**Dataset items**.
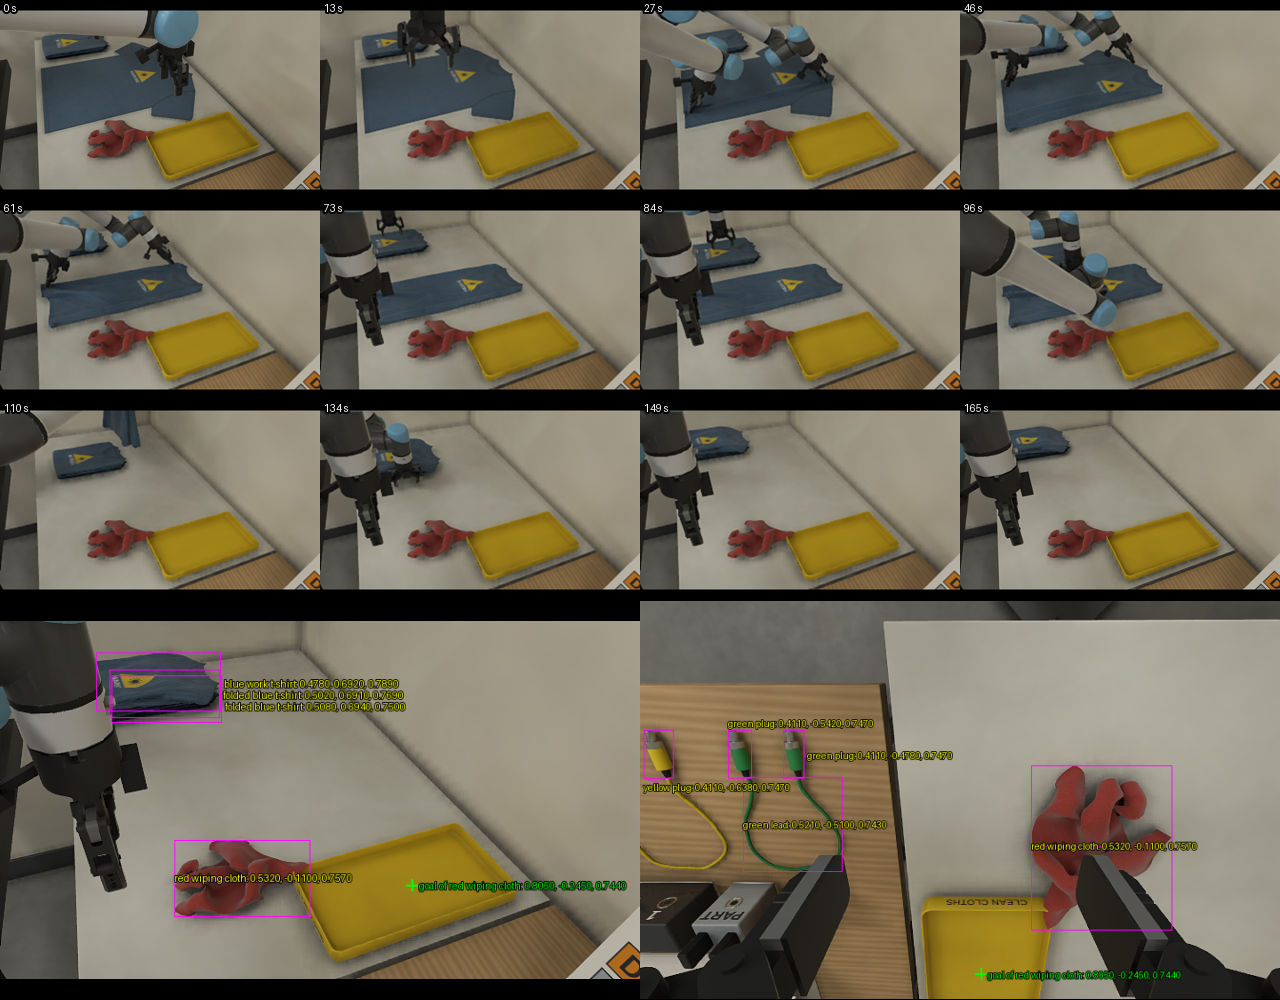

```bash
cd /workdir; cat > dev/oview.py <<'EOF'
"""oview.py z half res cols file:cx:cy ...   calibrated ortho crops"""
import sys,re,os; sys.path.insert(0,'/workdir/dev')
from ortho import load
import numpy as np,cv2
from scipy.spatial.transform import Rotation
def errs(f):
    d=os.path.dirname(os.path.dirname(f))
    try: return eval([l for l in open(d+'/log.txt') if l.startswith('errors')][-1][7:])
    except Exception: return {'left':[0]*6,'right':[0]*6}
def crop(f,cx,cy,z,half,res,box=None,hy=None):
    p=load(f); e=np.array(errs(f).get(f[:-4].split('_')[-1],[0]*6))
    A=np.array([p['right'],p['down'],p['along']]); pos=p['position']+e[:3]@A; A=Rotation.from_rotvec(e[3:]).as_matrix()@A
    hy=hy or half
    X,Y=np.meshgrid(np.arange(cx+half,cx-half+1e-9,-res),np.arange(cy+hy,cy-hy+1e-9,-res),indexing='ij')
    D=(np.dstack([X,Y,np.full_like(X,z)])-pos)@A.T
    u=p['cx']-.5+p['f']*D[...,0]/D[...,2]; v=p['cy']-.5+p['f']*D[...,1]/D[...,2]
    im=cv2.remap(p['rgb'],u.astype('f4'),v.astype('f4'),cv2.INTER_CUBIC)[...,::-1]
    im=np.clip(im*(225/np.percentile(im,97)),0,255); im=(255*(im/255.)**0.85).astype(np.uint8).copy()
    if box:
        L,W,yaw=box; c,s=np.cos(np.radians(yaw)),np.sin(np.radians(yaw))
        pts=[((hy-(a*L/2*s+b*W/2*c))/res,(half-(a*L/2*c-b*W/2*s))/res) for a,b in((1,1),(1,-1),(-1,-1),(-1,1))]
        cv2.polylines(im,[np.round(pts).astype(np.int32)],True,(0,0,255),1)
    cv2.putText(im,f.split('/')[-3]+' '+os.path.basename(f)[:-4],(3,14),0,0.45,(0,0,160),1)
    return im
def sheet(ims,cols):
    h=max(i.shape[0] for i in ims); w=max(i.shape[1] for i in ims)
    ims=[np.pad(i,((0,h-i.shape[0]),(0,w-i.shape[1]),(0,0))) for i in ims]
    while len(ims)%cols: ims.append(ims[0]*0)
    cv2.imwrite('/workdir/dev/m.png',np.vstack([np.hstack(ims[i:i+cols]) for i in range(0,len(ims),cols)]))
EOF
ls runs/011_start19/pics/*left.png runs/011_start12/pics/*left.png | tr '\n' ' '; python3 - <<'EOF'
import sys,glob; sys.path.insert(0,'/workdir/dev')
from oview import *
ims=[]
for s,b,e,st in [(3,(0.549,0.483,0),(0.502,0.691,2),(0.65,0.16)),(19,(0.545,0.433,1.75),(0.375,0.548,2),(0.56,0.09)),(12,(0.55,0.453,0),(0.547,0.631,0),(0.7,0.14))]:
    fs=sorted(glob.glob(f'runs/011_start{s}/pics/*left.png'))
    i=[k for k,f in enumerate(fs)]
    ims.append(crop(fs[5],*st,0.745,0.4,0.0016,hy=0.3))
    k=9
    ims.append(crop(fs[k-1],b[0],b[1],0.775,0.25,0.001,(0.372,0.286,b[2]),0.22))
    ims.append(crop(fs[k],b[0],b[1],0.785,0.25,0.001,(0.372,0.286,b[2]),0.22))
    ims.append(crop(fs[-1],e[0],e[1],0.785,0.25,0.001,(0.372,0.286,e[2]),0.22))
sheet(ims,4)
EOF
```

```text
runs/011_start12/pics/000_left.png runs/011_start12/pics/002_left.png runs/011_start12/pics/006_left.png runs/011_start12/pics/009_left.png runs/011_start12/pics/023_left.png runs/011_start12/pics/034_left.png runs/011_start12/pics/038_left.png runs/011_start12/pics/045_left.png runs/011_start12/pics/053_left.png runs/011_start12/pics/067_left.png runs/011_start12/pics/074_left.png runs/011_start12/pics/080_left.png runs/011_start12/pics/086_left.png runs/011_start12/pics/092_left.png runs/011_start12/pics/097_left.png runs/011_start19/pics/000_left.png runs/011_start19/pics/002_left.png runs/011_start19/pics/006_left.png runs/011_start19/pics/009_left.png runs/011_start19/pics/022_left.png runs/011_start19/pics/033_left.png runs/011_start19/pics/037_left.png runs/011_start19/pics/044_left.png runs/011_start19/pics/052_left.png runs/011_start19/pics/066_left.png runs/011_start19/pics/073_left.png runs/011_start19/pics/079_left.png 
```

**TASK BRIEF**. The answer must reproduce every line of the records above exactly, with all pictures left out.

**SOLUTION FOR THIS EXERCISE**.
```bash
cd /workdir; cat > dev/oview.py <<'EOF'
"""oview.py z half res cols file:cx:cy ...   calibrated ortho crops"""
import sys,re,os; sys.path.insert(0,'/workdir/dev')
from ortho import load
import numpy as np,cv2
from scipy.spatial.transform import Rotation
def errs(f):
    d=os.path.dirname(os.path.dirname(f))
    try: return eval([l for l in open(d+'/log.txt') if l.startswith('errors')][-1][7:])
    except Exception: return {'left':[0]*6,'right':[0]*6}
def crop(f,cx,cy,z,half,res,box=None,hy=None):
    p=load(f); e=np.array(errs(f).get(f[:-4].split('_')[-1],[0]*6))
    A=np.array([p['right'],p['down'],p['along']]); pos=p['position']+e[:3]@A; A=Rotation.from_rotvec(e[3:]).as_matrix()@A
    hy=hy or half
    X,Y=np.meshgrid(np.arange(cx+half,cx-half+1e-9,-res),np.arange(cy+hy,cy-hy+1e-9,-res),indexing='ij')
    D=(np.dstack([X,Y,np.full_like(X,z)])-pos)@A.T
    u=p['cx']-.5+p['f']*D[...,0]/D[...,2]; v=p['cy']-.5+p['f']*D[...,1]/D[...,2]
    im=cv2.remap(p['rgb'],u.astype('f4'),v.astype('f4'),cv2.INTER_CUBIC)[...,::-1]
    im=np.clip(im*(225/np.percentile(im,97)),0,255); im=(255*(im/255.)**0.85).astype(np.uint8).copy()
    if box:
        L,W,yaw=box; c,s=np.cos(np.radians(yaw)),np.sin(np.radians(yaw))
        pts=[((hy-(a*L/2*s+b*W/2*c))/res,(half-(a*L/2*c-b*W/2*s))/res) for a,b in((1,1),(1,-1),(-1,-1),(-1,1))]
        cv2.polylines(im,[np.round(pts).astype(np.int32)],True,(0,0,255),1)
    cv2.putText(im,f.split('/')[-3]+' '+os.path.basename(f)[:-4],(3,14),0,0.45,(0,0,160),1)
    return im
def sheet(ims,cols):
    h=max(i.shape[0] for i in ims); w=max(i.shape[1] for i in ims)
    ims=[np.pad(i,((0,h-i.shape[0]),(0,w-i.shape[1]),(0,0))) for i in ims]
    while len(ims)%cols: ims.append(ims[0]*0)
    cv2.imwrite('/workdir/dev/m.png',np.vstack([np.hstack(ims[i:i+cols]) for i in range(0,len(ims),cols)]))
EOF
ls runs/011_start19/pics/*left.png runs/011_start12/pics/*left.png | tr '\n' ' '; python3 - <<'EOF'
import sys,glob; sys.path.insert(0,'/workdir/dev')
from oview import *
ims=[]
for s,b,e,st in [(3,(0.549,0.483,0),(0.502,0.691,2),(0.65,0.16)),(19,(0.545,0.433,1.75),(0.375,0.548,2),(0.56,0.09)),(12,(0.55,0.453,0),(0.547,0.631,0),(0.7,0.14))]:
    fs=sorted(glob.glob(f'runs/011_start{s}/pics/*left.png'))
    i=[k for k,f in enumerate(fs)]
    ims.append(crop(fs[5],*st,0.745,0.4,0.0016,hy=0.3))
    k=9
    ims.append(crop(fs[k-1],b[0],b[1],0.775,0.25,0.001,(0.372,0.286,b[2]),0.22))
    ims.append(crop(fs[k],b[0],b[1],0.785,0.25,0.001,(0.372,0.286,b[2]),0.22))
    ims.append(crop(fs[-1],e[0],e[1],0.785,0.25,0.001,(0.372,0.286,e[2]),0.22))
sheet(ims,4)
EOF
```

```text
runs/011_start12/pics/000_left.png runs/011_start12/pics/002_left.png runs/011_start12/pics/006_left.png runs/011_start12/pics/009_left.png runs/011_start12/pics/023_left.png runs/011_start12/pics/034_left.png runs/011_start12/pics/038_left.png runs/011_start12/pics/045_left.png runs/011_start12/pics/053_left.png runs/011_start12/pics/067_left.png runs/011_start12/pics/074_left.png runs/011_start12/pics/080_left.png runs/011_start12/pics/086_left.png runs/011_start12/pics/092_left.png runs/011_start12/pics/097_left.png runs/011_start19/pics/000_left.png runs/011_start19/pics/002_left.png runs/011_start19/pics/006_left.png runs/011_start19/pics/009_left.png runs/011_start19/pics/022_left.png runs/011_start19/pics/033_left.png runs/011_start19/pics/037_left.png runs/011_start19/pics/044_left.png runs/011_start19/pics/052_left.png runs/011_start19/pics/066_left.png runs/011_start19/pics/073_left.png runs/011_start19/pics/079_left.png 
```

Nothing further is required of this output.